“I never knew there was so much rottenness and corruption in Monroe until you and Betty and The Trumpet began to dig it up and tried to get rid of it” — police chief.
“Ex-Police Chief Henderson Visits,” the seventh episode in our 16-part “Betty and Bob” story, makes it clear what kind of newspaper owners the Drakes are. (As usual, you can fast-forward past the opening two minutes of music — the place-holder for a commercial when this classic 12-minutes-daily series was replayed in syndication in 1947.)
As “editors and publishers of Monroe’s crusading newspaper, The Trumpet,” the announcer tells us, the Drakes didn’t always agree with the chief, but they respected him. Henderson not only helped The Trumpet clean up a gambling racket, he saved Betty’s life once when a gangster was about to kill her.
The chief, who has just quit his job, hops a train to the Drakes’ country home to bring them up to date on troubling developments back in the city during the weeks that Bob has been recovering from that soap-opera cliche, a miracle operation that restored his ability to walk.
Betty tries to convince Bob he needs to rest for a couple more months, but he’s impatient to get back to work. He definitely seems to need his wife’s good-natured teasing to keep his impulsiveness in check. (Husbands in fragile physical or mental health — and wives who pull them through — may have been soap-opera themes that “Betty & Bob” helped pioneer in the 1930s. The “husband-and-wife newspaper publishers” angle during this phase of the serial was something all their own.)
With Henderson’s visit, Bob is energized by the news that both the chief and the city manager were somehow tricked into resigning — possibly by criminal influences on the City Council.
“When you folks left Monroe,” Henderson tells the Drakes, “it was a signal for crime and corruption to move right back in.”
That sets the stage for the next episode. (If you missed the earlier ones, here they are: 6th & 5th, 4th, 3rd, 2nd, 1st.)
In the episode Corruption in City Government,” the chief tells the Drakes the new city manager is a former economics professor who seems easily manipulated. He also has a beautiful, but strangely disturbed, daughter who could bear watching.
The news about the city leadership is enough to convince Bob to announce that he will get back to running the newspaper in person as soon as he is able, completely cancelling the idea of selling the paper. He even orders up a page-one box announcing that “rumors that The Trumpet is for sale are entirely erroneous.”
With Betty insisting that he still needs rest, Bob comes up with a compromise — he offers the former police chief a job as a special investigative reporter and gets right on the phone to the managing editor to tell him the news.
“I’m convinced that something rotten is happening in Monroe,” Bob Drake tells the managing editor. “And I want The Trumpet to bear down and find out what it is and who’s in back of it.”

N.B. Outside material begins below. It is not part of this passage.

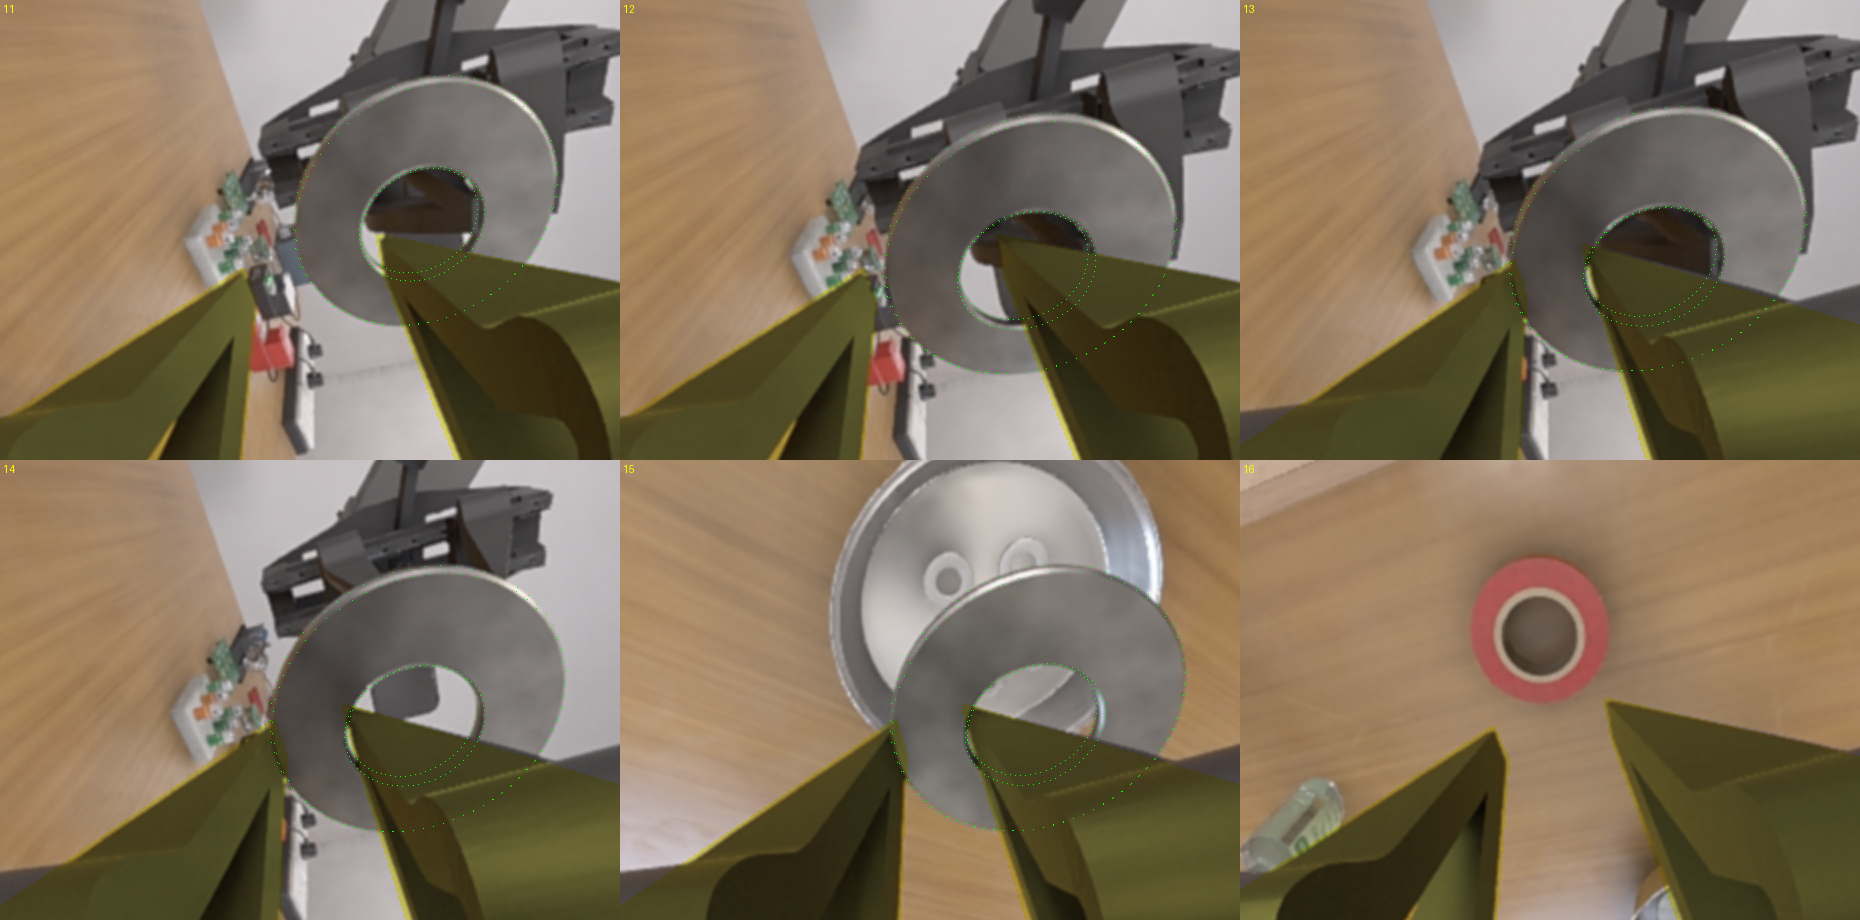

This is the series’ second anecdote about how someone got their start on a newspaper, a common scene in dramatic portayals of journalists — although few appear to take a standard path to the newsroom. The Drakes’ earlier account described a young reporter who hitchhiked across country when he heard of their plans for a progressive, crusading paper.
“One thing I’ve got to say about the Drakes, when they move, they move awful fast,” Henderson says, after accepting the job offer. The chief admits he is a little bewildered, but pleased and excited:
“Gosh… As a matter of fact, I think I’ll be of even more value working for The Trumpet than I was as chief of police.”
Radio dramas often slipped newspaper reporters into a crime-busting detective role — from “Big Town” to “Crime Photographer,” with the heroes punching more bad guys than typewriter keys — but this is the first case I’ve seen where a police chief joins the newspaper staff, as well as a story where the forces of evil are more subtle and pervasive.
So far, at least, the Drakes and Henderson haven’t hinted at donning green masks or red capes like those other old-time-radio journalist heroes, Britt Reid and Clark Kent.